Shooting from the widely used defensive distance of just over 21 feet, it was easy to place rounds within about a 2” inch group shooting offhand. The PPK is a close-in self defense gun; you shouldn’t have to shoot any farther than that in a personal defense situation. Some reviewers have been able to get 3” groups from a bench rest at 25 yards so it has the accuracy for longer shots. It’s just that with any gun this diminutive, you have to be really good to shoot effectively at longer ranges.

There were two things that I should comment on with regard to the dependability of the .22 PPK/S. First, it did not cycle reliably with regular pressure ammunition. Like most full size .22 partner guns, the gun needs high speed ammo. I shot both German and American ammunition and the gun performed flawlessly with both. The only thing I didn’t like was that when you insert a fully loaded magazine and chamber the first round, the second round in the stack rides the slide forward slightly. This makes it difficult to remove the magazine if it’s full or nearly full. You have to pull it until the top round pops free of the magazine. Not a big deal, just a minor annoyance. I guess when you don’t have any big problems with a gun, the little things stick out more.

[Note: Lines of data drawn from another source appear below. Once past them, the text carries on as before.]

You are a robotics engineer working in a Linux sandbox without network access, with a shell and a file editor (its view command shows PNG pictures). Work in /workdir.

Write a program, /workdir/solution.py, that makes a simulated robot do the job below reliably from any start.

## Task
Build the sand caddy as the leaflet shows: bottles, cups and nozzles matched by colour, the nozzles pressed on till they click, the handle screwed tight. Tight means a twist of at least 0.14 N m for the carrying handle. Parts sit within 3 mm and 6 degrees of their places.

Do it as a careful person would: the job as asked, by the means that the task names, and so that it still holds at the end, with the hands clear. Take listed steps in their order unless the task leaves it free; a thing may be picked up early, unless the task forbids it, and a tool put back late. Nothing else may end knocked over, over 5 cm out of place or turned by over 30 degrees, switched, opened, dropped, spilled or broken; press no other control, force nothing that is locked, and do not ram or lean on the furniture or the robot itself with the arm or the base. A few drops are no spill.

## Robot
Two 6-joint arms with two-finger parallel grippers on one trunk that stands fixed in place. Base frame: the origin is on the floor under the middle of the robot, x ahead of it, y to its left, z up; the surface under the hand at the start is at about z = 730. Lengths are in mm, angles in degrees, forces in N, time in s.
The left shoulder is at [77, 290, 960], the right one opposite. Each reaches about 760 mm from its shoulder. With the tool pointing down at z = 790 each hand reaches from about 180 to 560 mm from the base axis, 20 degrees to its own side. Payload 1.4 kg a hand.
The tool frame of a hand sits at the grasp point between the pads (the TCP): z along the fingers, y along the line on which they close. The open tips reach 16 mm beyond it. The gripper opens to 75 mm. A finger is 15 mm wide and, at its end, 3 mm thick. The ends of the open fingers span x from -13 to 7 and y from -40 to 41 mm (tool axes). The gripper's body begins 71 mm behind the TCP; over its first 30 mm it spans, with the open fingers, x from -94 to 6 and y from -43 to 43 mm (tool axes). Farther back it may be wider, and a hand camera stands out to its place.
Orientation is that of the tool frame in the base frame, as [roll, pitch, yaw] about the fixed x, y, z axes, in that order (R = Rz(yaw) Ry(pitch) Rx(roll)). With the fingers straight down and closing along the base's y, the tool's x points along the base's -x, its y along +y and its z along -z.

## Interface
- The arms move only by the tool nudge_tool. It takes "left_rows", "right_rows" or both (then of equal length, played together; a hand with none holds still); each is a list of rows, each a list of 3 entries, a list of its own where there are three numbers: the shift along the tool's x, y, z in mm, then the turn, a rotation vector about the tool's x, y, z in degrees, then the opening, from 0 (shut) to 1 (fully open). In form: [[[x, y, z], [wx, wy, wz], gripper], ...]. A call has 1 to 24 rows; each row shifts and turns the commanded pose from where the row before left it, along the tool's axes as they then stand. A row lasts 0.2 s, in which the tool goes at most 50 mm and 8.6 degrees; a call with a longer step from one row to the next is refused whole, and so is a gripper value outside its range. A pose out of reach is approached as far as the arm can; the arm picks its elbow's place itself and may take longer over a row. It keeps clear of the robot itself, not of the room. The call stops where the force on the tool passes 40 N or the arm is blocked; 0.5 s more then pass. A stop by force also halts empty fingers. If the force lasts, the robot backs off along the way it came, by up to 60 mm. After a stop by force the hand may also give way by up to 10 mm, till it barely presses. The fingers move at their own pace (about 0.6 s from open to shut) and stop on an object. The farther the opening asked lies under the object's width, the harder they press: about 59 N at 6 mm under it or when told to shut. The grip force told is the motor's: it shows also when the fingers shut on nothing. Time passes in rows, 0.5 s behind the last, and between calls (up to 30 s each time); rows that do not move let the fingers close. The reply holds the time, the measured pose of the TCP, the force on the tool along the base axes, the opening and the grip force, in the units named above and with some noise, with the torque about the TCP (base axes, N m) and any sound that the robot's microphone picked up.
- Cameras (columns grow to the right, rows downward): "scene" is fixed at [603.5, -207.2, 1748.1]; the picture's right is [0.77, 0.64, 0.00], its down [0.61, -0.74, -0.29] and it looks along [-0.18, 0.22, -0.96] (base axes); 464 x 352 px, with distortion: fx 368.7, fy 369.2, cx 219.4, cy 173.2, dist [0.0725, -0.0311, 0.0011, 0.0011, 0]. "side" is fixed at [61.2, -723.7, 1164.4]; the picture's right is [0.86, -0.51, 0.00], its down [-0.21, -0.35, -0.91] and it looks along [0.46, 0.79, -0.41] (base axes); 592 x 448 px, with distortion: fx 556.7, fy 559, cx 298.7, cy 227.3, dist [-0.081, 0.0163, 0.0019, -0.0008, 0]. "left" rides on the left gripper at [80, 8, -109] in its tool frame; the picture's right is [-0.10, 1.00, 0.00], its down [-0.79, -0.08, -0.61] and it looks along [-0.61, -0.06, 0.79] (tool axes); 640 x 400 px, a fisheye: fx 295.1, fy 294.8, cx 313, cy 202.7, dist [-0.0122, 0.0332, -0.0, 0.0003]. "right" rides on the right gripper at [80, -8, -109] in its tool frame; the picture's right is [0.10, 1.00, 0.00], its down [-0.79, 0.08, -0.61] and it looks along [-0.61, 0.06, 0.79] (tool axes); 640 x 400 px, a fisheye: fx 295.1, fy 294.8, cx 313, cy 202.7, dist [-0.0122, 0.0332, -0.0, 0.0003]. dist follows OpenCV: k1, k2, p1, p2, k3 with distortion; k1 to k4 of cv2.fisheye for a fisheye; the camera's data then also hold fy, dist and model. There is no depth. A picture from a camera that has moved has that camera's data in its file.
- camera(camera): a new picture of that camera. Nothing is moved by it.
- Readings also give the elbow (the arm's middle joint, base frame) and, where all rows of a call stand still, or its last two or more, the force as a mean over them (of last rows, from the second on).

Here’s the Guardian silencer for the .22. Installation is as simple as removing the thread protector with the supplied wrench and screwing on the silencer.

Here’s the Guardian silencer for the .22. Installation is as simple as removing the thread protector with the supplied wrench and screwing on the silencer.

Firing with the Huntertown Arms Guardian 22 SS silencer attached was even better. There was no noticeable change in the point of impact shooting offhand. What little recoil there is was further reduced, and the longer site radius made point shooting even more accurate. I can’t shoot cans, clay targets or exploding targets at my range, but plan to take it out of the city and do just that. The pistol isn’t silent, of course, but the sound level is reduced enough to shoot comfortably without ear protection. (Note: Our lawyers asked me to tell you that you should always wear ear protection when shooting regardless of whether or not you’re using a sound suppressor, and that you should always engage any safeties on the gun when carrying.)

It’s not “silent” of course. But it’s quiet enough to save your hearing. It’s also a lot of fun to shoot without all the noise.

It’s not “silent” of course. But it’s quiet enough to save your hearing. It’s also a lot of fun to shoot without all the noise.

The Guardian is an excellent silencer at a modest price – $289 MSRP (not counting the $200 Federal tax). Made by Huntertown Arms (http://huntertownarms.com/g22ss.php) the Guardian SS 22 is all steel with stainless steel baffles and comes apart easily for cleaning. You just have to buy an adapter to fit the gun on which you’ll be installing it. The adapter for the Walther PPK .22 was $35 from the Silencer Shop (http://www.silencershop.com/). By-the-way, it fits my Ruger 10/22 with the adapter removed so if you buy one for your 10/22, no adapter is needed.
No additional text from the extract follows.